Profile of Excellence: Aldo Castaneda, M.D., Ph.D.
Dr. Aldo R. Castañeda believes in giving back. After a highly successful career as a pediatric cardiac surgeon and chief at Boston’s prestigious Children’s Hospital, Aldo Castañeda returned to Guatemala where he had attended medical school many years before to develop a pediatric cardiac unit that trains Latin American surgeons. To date, his foundation has helped fund a unit that performs about 500 surgeries a year on poor children.

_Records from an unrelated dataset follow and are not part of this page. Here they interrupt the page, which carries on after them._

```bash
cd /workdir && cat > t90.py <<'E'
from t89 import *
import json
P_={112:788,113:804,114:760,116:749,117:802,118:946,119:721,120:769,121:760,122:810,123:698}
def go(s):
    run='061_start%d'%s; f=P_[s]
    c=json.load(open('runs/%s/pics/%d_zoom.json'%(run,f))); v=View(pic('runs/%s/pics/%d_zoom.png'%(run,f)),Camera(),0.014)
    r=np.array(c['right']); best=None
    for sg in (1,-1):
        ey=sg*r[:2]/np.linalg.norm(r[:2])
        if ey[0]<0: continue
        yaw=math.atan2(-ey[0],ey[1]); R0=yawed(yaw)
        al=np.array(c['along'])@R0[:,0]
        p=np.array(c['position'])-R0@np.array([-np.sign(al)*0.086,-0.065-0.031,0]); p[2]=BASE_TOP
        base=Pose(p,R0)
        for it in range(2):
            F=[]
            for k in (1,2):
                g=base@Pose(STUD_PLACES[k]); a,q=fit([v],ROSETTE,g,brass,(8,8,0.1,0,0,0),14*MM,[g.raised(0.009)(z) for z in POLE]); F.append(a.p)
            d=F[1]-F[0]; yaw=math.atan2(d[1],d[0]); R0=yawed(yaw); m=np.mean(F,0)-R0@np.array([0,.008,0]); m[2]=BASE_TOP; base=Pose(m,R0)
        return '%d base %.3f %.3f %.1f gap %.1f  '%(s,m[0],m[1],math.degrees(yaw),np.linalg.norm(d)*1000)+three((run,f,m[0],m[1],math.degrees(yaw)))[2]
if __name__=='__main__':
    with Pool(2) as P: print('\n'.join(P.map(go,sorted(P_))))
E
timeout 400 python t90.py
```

Although Guatemalan, Guatemala is not where Castañeda spent his formative years. They were spent near Genoa, Italy, where he was born to Guatemalan parents. When he was 5 years old, the family moved to Munich, Germany, so that his father could attend medical school. After his parents divorced when he was 7, Aldo remained with his mother in Germany while his father returned to Guatemala. He, his mother and grandmother survived the difficult years of World War II where bombings frequently sent them into the basement.
But the war experience left its mark and made Castañeda both extremely anti-dictatorial and anti-militaristic. To complete his pre-university studies, Castañeda went to Switzerland where he was introduced to the humanities, which he asserts is important for physicians to be exposed to develop an empathy toward suffering.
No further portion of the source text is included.